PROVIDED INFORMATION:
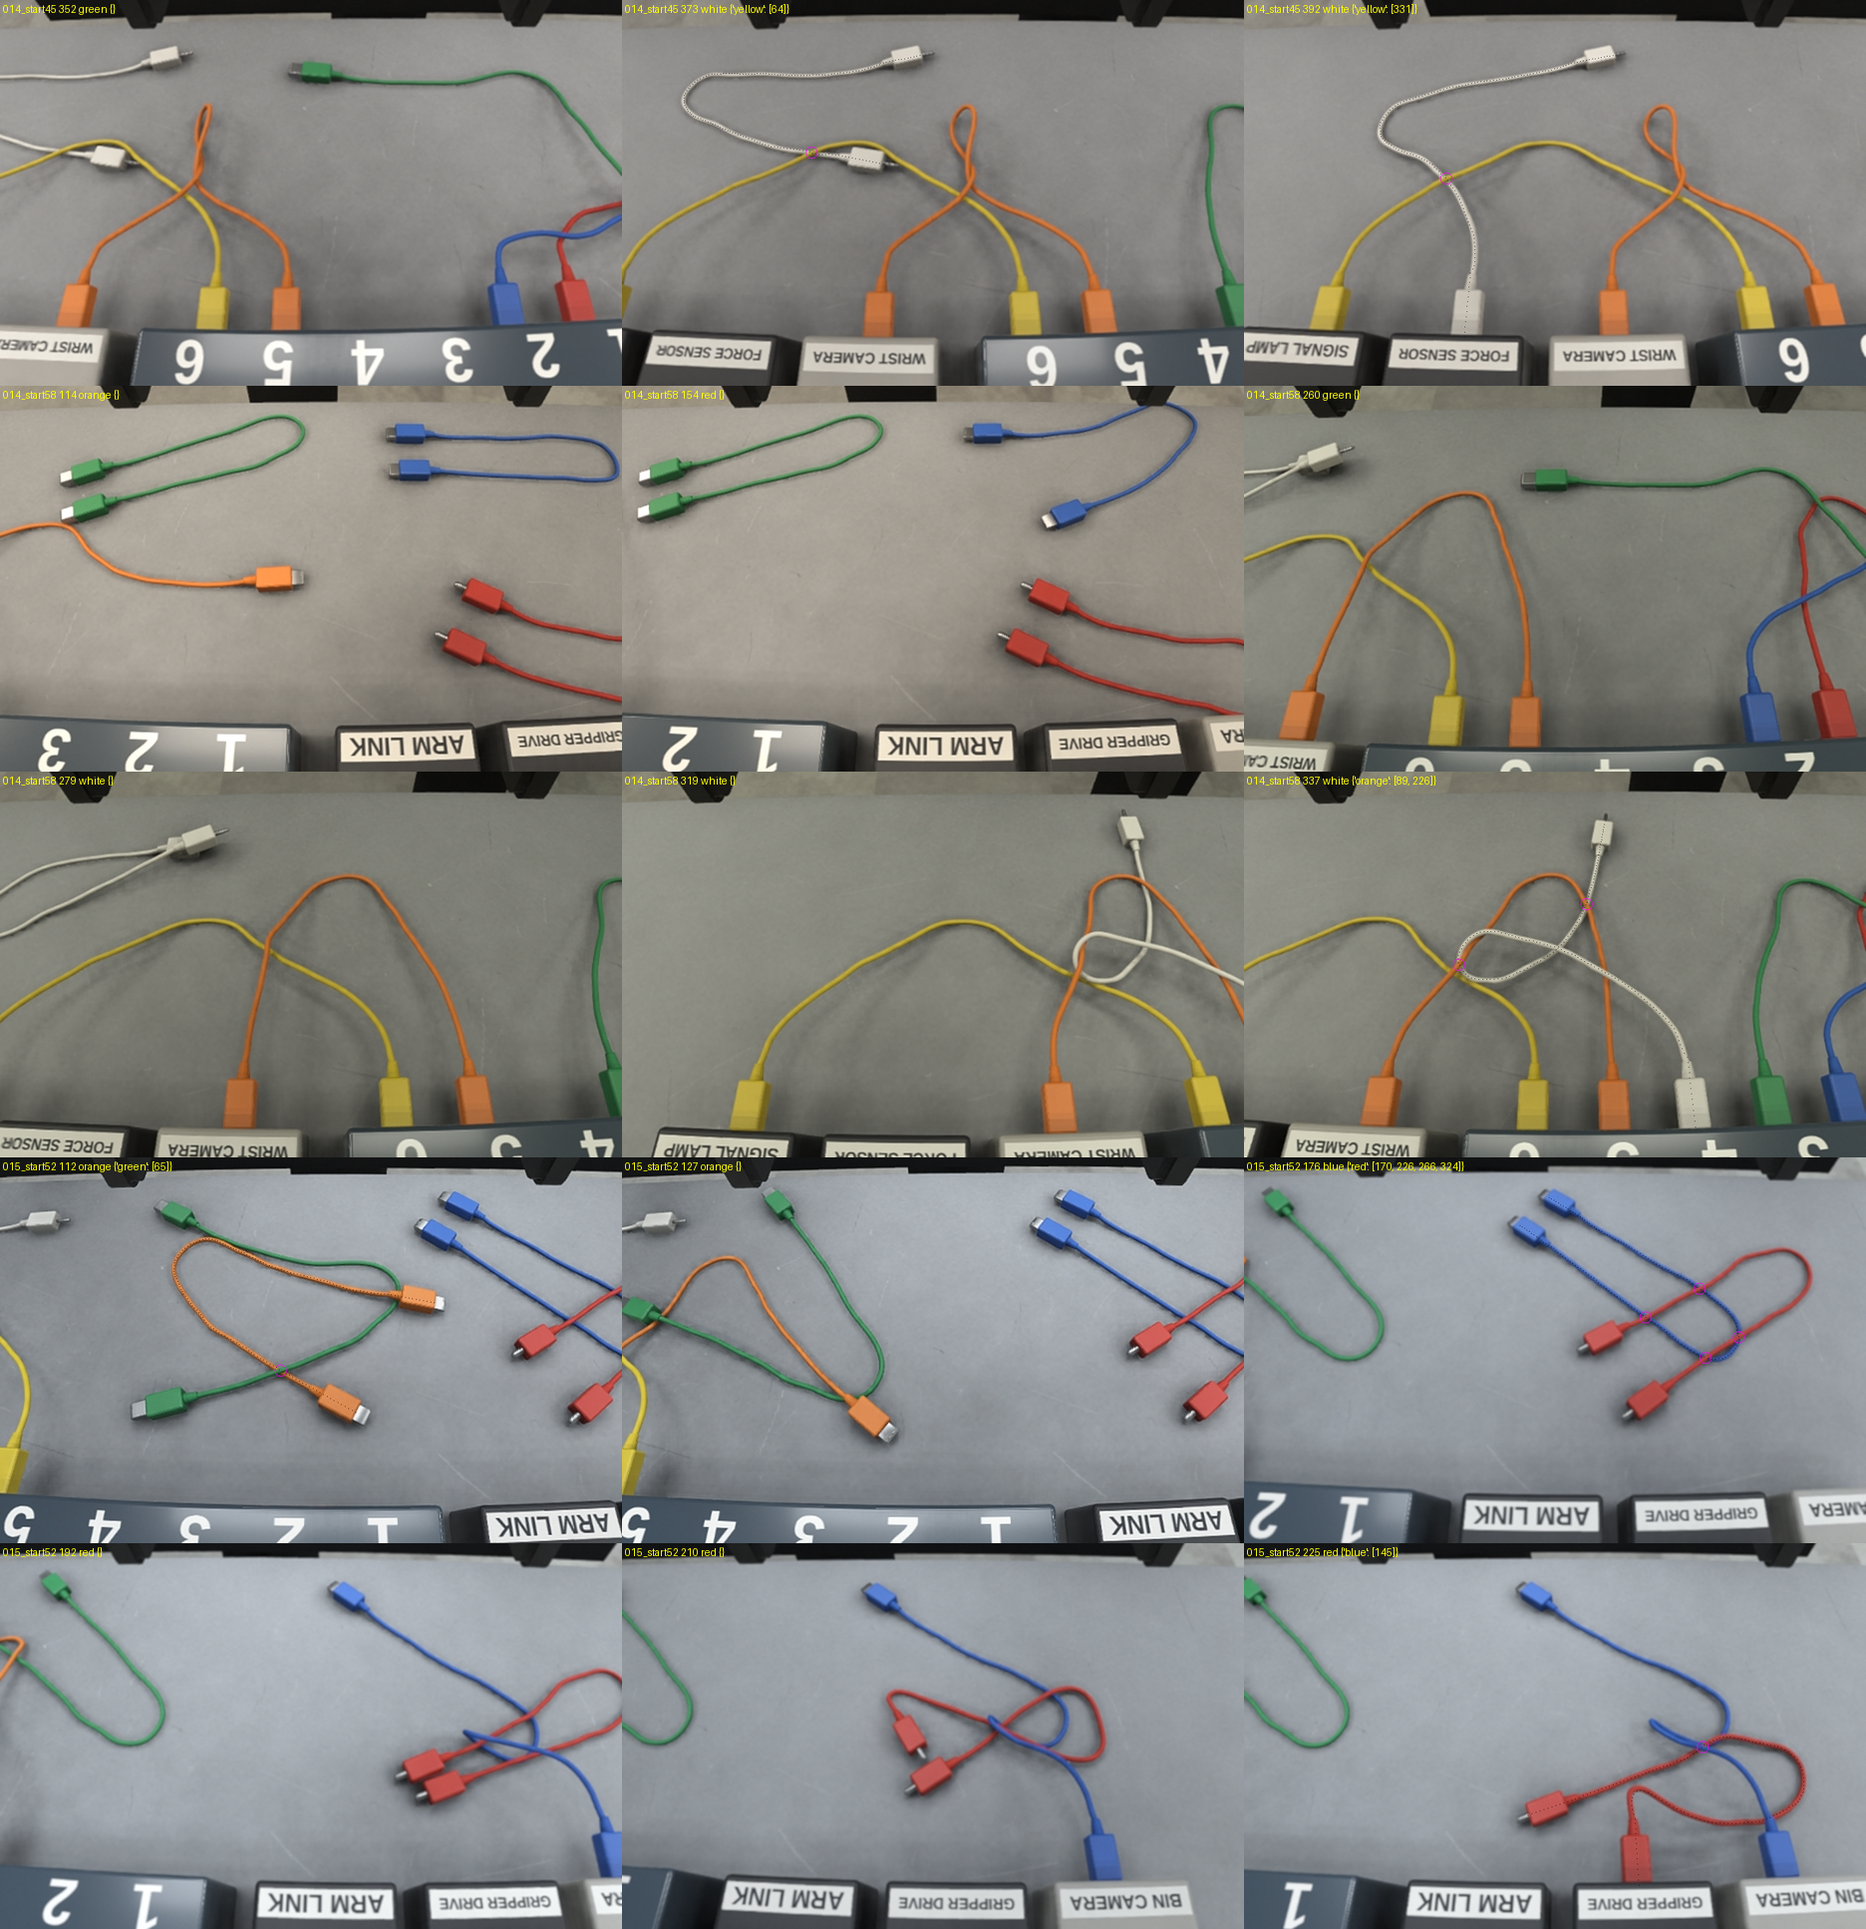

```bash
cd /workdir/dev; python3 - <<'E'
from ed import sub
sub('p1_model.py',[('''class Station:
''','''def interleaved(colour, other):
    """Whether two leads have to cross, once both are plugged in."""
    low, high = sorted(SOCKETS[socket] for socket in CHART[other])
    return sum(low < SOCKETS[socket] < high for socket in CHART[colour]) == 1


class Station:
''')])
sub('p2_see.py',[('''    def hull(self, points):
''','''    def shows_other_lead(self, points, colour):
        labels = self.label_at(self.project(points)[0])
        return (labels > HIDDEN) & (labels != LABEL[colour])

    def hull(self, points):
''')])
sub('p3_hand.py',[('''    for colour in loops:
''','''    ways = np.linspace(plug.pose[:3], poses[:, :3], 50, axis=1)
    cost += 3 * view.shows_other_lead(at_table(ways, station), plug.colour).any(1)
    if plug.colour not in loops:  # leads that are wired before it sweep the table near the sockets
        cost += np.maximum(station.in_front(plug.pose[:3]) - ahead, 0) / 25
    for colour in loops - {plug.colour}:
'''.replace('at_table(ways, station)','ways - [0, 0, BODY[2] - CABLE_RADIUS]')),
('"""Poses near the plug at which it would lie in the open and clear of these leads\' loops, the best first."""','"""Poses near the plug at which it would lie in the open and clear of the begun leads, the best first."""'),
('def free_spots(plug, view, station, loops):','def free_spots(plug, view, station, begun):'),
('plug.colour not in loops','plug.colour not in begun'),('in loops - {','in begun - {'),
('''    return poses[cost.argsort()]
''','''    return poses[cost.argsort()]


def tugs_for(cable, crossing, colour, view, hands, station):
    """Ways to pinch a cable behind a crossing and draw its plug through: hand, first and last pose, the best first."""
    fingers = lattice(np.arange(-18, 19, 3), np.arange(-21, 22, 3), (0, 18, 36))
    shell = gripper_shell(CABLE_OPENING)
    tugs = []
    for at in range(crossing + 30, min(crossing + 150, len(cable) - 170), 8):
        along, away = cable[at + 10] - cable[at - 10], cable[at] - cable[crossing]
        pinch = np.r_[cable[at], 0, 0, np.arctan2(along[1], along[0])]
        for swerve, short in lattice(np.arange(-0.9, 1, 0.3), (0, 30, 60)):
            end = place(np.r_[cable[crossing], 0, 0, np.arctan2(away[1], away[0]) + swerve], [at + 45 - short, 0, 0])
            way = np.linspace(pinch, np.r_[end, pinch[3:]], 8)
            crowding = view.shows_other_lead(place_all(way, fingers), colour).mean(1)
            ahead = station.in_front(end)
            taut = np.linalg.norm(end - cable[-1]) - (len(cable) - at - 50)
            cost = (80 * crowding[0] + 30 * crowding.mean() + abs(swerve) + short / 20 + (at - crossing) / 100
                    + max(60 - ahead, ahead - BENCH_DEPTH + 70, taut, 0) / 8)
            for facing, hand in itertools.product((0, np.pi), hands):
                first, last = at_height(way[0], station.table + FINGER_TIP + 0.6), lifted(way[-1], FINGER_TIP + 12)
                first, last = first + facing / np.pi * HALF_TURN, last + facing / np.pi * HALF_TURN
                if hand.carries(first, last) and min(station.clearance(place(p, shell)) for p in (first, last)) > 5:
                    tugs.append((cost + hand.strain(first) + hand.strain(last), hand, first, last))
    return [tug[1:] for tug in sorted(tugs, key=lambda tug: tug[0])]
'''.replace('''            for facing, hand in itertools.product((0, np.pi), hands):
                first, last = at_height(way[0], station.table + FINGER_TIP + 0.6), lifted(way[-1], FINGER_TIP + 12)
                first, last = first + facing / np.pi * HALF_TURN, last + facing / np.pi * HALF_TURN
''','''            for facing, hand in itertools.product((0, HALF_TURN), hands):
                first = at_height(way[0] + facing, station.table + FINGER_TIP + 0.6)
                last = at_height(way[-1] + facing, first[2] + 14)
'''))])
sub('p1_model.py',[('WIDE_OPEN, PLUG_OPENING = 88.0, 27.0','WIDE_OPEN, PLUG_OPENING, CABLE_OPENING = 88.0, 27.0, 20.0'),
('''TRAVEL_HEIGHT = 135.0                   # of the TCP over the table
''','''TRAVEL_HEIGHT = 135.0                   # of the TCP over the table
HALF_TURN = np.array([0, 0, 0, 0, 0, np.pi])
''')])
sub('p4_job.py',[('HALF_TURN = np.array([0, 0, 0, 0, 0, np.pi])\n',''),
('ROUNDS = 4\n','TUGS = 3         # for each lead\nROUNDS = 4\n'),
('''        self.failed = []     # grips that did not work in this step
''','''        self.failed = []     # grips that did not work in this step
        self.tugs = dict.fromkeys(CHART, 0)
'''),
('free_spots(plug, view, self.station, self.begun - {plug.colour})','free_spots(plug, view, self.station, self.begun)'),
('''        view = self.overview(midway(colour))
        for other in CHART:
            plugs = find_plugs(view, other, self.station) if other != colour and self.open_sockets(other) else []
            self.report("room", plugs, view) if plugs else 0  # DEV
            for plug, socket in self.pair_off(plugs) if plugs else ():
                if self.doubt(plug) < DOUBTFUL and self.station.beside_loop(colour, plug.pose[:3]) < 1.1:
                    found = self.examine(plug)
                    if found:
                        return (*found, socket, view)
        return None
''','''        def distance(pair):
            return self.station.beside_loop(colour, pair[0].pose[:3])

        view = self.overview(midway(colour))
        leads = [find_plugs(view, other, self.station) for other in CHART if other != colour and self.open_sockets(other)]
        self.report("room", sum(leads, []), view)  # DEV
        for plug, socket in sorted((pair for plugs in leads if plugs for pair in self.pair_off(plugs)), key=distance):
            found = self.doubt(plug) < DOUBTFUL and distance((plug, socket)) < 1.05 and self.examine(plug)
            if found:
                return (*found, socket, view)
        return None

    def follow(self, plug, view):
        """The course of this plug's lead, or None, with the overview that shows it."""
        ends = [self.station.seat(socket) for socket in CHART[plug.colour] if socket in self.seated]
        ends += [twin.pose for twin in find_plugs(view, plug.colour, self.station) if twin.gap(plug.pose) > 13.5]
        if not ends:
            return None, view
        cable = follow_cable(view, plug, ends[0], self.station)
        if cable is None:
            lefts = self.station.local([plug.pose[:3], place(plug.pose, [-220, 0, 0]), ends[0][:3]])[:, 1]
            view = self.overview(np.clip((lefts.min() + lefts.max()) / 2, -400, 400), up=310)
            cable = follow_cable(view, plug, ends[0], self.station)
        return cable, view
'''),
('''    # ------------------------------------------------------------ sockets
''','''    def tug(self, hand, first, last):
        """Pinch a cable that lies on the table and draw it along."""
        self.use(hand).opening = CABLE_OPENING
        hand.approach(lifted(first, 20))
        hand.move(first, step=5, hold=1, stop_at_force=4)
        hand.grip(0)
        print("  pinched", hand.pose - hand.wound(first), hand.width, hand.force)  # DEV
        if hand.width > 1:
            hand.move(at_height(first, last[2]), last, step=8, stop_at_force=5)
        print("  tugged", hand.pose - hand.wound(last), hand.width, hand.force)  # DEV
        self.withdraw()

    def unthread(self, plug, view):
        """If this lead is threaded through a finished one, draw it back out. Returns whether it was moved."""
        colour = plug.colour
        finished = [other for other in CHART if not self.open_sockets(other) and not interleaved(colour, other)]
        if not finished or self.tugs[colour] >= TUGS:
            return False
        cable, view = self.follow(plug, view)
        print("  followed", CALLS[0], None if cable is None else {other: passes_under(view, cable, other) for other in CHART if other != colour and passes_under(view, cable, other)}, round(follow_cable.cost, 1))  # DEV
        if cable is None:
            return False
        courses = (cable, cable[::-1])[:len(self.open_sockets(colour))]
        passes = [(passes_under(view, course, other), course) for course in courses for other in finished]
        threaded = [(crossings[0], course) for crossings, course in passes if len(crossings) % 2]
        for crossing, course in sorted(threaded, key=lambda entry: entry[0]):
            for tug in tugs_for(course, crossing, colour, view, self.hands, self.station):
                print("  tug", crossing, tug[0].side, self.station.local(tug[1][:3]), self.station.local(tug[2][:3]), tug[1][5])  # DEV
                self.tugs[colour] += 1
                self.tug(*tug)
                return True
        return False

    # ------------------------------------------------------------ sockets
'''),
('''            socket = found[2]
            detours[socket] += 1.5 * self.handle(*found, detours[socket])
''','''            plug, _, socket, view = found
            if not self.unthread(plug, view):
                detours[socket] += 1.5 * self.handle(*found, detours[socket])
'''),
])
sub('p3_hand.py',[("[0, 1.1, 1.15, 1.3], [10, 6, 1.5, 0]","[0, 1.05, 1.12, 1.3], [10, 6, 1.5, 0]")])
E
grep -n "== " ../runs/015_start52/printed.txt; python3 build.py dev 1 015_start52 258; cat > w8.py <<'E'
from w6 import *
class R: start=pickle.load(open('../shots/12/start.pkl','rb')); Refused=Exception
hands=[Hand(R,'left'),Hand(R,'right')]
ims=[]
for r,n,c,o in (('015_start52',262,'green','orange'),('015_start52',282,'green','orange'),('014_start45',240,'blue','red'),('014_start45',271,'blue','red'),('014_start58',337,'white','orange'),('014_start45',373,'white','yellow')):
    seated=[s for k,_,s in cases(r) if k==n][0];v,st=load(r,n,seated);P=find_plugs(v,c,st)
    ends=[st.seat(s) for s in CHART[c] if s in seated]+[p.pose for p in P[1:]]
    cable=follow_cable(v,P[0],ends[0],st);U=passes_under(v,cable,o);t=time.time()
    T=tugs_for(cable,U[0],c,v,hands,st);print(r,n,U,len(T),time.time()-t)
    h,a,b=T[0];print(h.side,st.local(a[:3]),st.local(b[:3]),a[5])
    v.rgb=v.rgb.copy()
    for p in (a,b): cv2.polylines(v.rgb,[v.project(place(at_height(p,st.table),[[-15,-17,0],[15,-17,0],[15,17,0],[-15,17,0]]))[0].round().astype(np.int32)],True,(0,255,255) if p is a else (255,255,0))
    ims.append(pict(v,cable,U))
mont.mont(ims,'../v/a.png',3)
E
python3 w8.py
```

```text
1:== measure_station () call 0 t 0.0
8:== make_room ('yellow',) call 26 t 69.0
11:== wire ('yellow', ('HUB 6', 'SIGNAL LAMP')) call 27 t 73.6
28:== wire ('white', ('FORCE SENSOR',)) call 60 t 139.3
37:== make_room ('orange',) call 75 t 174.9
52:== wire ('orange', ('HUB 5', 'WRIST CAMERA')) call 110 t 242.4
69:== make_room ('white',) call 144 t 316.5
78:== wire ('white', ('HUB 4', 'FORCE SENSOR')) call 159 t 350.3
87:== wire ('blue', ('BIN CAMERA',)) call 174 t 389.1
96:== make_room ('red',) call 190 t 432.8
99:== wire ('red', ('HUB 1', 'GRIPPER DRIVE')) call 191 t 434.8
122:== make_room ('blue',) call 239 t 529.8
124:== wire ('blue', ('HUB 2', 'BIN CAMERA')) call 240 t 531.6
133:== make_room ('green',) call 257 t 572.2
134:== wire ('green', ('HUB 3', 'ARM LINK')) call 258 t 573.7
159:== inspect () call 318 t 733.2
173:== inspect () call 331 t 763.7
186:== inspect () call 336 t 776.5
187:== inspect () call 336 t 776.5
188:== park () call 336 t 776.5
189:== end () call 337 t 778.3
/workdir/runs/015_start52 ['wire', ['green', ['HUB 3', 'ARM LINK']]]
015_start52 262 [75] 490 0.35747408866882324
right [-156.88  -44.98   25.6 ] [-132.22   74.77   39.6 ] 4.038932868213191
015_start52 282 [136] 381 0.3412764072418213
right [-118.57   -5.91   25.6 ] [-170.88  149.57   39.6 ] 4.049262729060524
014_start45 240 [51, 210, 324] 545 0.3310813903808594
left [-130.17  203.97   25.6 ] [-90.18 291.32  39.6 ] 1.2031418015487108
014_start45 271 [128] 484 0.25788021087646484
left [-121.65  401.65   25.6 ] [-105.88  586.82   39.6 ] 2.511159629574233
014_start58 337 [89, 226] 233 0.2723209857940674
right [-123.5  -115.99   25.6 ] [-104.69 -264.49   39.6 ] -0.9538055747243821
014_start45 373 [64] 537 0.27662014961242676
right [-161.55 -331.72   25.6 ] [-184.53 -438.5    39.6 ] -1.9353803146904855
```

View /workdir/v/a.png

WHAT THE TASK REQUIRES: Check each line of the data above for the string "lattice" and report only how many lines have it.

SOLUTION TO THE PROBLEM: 2